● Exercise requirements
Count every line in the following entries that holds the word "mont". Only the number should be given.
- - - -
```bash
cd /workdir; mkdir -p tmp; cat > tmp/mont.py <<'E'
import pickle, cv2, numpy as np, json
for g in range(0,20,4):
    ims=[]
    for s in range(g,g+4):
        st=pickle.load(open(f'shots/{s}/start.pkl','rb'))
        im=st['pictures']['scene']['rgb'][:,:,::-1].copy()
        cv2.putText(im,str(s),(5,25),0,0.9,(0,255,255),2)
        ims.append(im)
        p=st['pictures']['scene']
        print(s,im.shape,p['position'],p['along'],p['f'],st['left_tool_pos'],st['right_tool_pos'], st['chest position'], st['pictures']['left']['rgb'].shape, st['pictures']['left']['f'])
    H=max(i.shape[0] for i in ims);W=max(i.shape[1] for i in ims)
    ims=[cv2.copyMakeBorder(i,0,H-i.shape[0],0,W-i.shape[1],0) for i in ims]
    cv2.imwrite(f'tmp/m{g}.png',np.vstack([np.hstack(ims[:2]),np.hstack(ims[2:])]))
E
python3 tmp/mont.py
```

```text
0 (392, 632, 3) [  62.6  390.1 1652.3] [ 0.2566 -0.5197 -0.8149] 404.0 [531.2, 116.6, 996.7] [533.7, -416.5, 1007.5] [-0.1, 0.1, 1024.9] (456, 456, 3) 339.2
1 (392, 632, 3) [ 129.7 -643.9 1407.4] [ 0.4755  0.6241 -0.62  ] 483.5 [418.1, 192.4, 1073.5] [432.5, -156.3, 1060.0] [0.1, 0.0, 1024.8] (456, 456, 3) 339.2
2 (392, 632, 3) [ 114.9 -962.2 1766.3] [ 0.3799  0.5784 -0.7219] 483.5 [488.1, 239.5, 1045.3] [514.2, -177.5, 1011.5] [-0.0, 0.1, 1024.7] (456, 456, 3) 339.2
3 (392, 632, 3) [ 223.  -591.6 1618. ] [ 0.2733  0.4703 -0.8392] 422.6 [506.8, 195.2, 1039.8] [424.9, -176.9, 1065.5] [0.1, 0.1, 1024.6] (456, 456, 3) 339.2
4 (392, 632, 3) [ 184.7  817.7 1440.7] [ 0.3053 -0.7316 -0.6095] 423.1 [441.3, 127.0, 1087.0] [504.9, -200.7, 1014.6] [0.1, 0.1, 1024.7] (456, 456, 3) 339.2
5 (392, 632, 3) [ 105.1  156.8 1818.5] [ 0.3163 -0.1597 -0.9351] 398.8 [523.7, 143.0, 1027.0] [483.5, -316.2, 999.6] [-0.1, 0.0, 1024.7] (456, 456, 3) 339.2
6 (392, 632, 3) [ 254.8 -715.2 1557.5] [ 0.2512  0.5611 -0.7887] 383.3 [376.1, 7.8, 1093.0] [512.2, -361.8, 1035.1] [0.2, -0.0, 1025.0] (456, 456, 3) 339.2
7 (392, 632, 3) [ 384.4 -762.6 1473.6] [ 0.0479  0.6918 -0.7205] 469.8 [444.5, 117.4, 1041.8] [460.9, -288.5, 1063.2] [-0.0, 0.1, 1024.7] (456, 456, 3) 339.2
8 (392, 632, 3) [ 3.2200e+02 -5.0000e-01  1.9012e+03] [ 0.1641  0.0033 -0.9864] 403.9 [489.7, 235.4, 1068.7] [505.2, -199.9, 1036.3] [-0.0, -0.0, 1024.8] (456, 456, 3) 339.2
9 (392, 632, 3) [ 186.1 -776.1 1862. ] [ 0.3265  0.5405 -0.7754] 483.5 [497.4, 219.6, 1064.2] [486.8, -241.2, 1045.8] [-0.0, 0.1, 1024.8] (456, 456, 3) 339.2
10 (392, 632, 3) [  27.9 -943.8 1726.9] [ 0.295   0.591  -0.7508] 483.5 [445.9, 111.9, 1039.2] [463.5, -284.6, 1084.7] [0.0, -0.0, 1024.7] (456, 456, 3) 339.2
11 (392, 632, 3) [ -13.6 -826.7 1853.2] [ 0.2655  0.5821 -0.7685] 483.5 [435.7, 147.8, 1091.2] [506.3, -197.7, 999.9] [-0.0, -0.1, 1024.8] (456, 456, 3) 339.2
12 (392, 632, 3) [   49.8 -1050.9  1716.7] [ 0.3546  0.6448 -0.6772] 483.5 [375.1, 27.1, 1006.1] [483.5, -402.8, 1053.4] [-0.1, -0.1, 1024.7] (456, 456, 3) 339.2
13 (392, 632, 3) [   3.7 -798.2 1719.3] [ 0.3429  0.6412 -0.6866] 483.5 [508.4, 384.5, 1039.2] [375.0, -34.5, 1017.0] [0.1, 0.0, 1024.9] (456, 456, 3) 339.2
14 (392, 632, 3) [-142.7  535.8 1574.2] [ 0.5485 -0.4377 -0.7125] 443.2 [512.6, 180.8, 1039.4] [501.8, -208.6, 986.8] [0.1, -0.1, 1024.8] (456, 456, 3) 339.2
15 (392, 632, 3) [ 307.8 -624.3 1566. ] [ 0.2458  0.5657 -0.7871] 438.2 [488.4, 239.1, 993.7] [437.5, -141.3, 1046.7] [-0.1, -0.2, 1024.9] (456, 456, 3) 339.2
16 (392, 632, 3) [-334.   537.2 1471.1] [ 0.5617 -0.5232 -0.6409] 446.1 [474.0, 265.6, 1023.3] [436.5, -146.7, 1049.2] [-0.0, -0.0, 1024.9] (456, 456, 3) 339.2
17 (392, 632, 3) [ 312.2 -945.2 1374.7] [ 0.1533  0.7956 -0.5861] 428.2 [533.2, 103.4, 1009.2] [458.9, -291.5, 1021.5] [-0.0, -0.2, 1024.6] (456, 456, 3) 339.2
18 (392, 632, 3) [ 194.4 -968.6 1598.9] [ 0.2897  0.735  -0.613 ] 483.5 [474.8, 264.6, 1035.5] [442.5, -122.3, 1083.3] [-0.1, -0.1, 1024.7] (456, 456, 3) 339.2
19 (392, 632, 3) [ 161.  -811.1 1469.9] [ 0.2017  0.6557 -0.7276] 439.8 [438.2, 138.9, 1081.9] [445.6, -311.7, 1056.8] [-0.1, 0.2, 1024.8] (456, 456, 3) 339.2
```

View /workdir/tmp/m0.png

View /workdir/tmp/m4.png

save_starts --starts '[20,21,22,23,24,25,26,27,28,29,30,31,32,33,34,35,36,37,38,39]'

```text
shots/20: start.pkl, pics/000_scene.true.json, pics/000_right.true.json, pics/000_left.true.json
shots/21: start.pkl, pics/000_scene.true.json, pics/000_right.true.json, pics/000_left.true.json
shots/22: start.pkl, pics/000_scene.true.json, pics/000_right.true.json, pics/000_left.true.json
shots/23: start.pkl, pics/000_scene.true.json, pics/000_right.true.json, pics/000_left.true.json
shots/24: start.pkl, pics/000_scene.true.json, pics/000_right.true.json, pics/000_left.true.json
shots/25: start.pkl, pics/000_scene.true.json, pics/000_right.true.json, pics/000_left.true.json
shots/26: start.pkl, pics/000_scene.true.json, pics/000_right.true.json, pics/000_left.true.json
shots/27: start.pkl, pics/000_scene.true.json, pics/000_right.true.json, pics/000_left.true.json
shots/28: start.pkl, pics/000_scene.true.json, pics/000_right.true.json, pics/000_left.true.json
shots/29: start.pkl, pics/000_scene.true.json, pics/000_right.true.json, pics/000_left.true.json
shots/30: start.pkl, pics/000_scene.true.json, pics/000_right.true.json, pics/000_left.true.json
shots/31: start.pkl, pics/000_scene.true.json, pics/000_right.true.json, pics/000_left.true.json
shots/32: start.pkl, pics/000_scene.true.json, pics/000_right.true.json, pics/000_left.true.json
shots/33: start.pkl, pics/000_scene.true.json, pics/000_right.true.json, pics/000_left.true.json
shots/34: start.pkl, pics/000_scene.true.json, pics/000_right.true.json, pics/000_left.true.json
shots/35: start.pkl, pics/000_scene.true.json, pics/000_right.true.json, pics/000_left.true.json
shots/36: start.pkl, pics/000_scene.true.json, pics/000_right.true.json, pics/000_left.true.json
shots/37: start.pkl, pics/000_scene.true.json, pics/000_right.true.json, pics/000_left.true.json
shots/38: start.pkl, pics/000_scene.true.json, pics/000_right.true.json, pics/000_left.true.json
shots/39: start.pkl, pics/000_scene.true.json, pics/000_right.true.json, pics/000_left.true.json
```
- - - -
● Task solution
2